SARS was a pandemic whose control required a coordinated global response, said Peiris, the World Health Organization provided leadership in this regard by coordinating a series of virtual research networks who shared information on the causes, diagnosis, disease spread, and clinical management. He pointed out that SARS is but one emerging virus and that medical science should not focus purely on this disease. At the time of the meeting, there was already major concern about an outbreak among people in Vietnam of a strain of bird influenza known as H5N1.

Proof positive

Dutch virologist Professor Albert Osterhaus of Erasmus University, Rotterdam, The Netherlands outlined the scientific proof that led to a novel coronavirus being identified as the primary cause of SARS. The laboratory network for SARS that was established by the World Health Organization was quite instrumental in allowing scientists to make this discovery, said Osterhaus.

At first, this unusual pneumonia baffled scientists.
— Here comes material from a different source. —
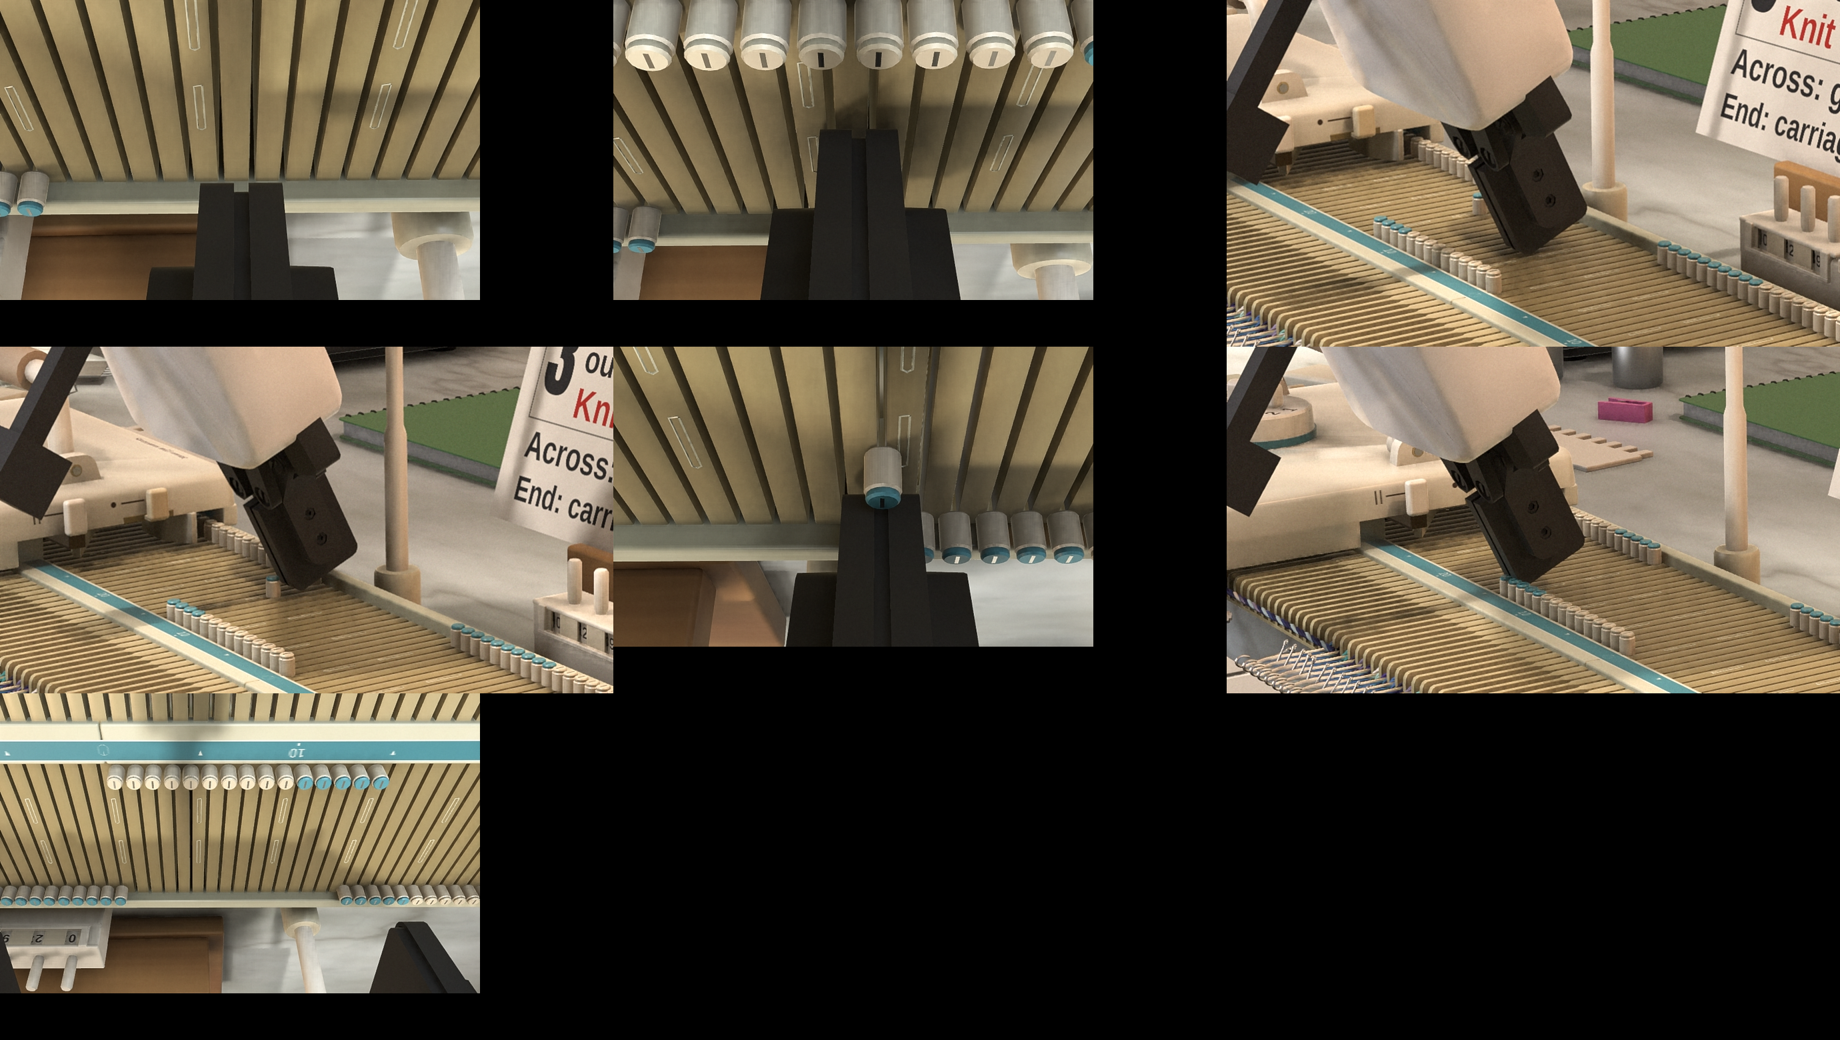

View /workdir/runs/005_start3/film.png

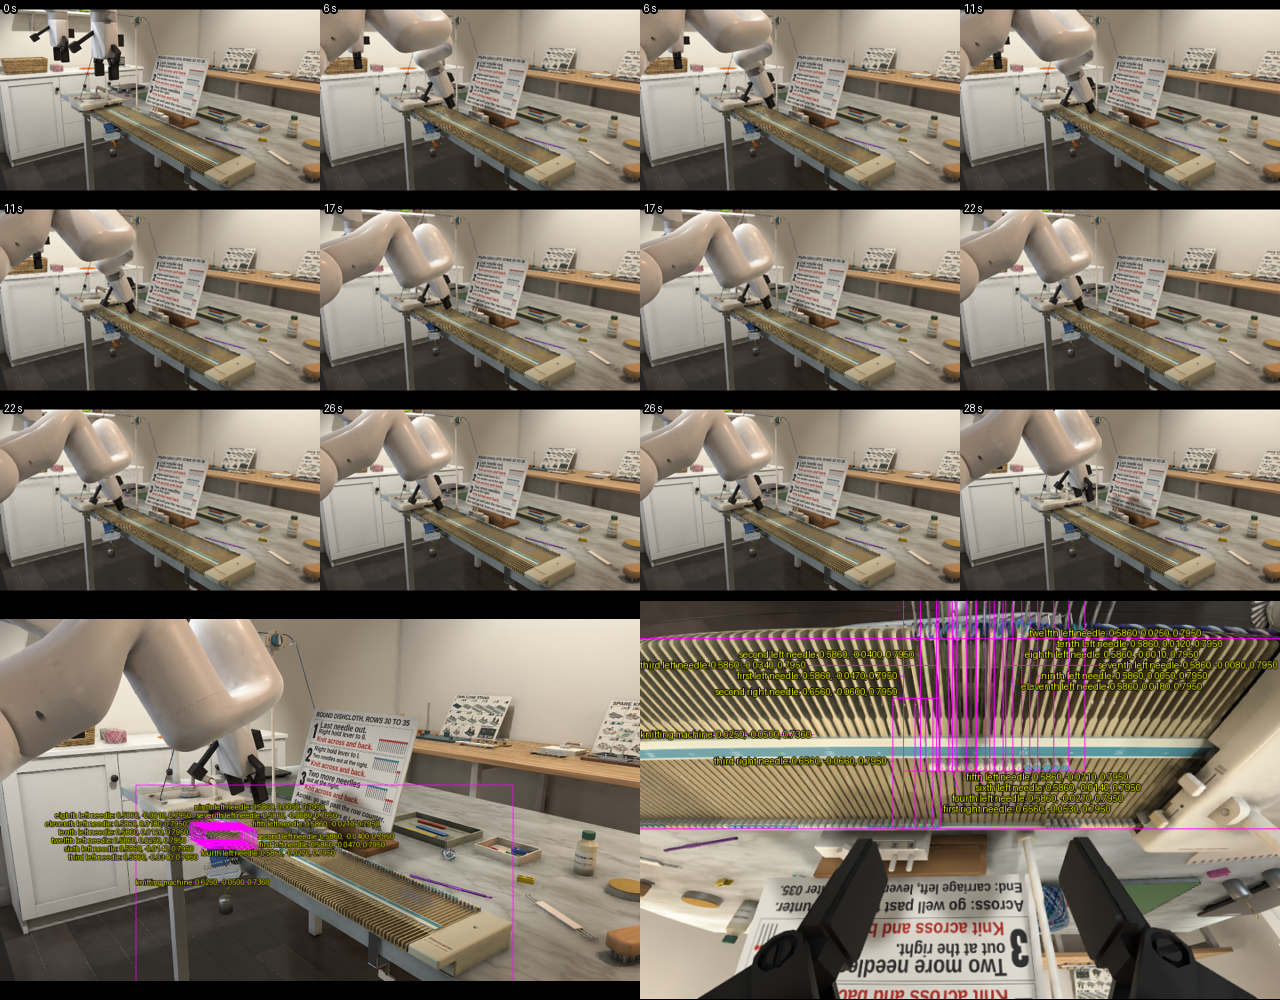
The SARS coronavirus had already been implicated and Osterhaus and his colleagues began performing clinical and experimental test to determine the virus’ precise role in causing SARS.

As part of the network trying to prove whether SARS-CoV was the primary cause, they had access to clinical and post-mortem specimens from 436 SARS patients from six countries. They began testing these samples for infection with SARS-CoV and also for human Metapneumovirus, a well-known childhood infection. Its presence in so many of the SARS cases seemed to suggest it had a primary role in the disease. Indeed, both the newly discovered coronavirus and the well-known metapneumovirus were common factors in SARS.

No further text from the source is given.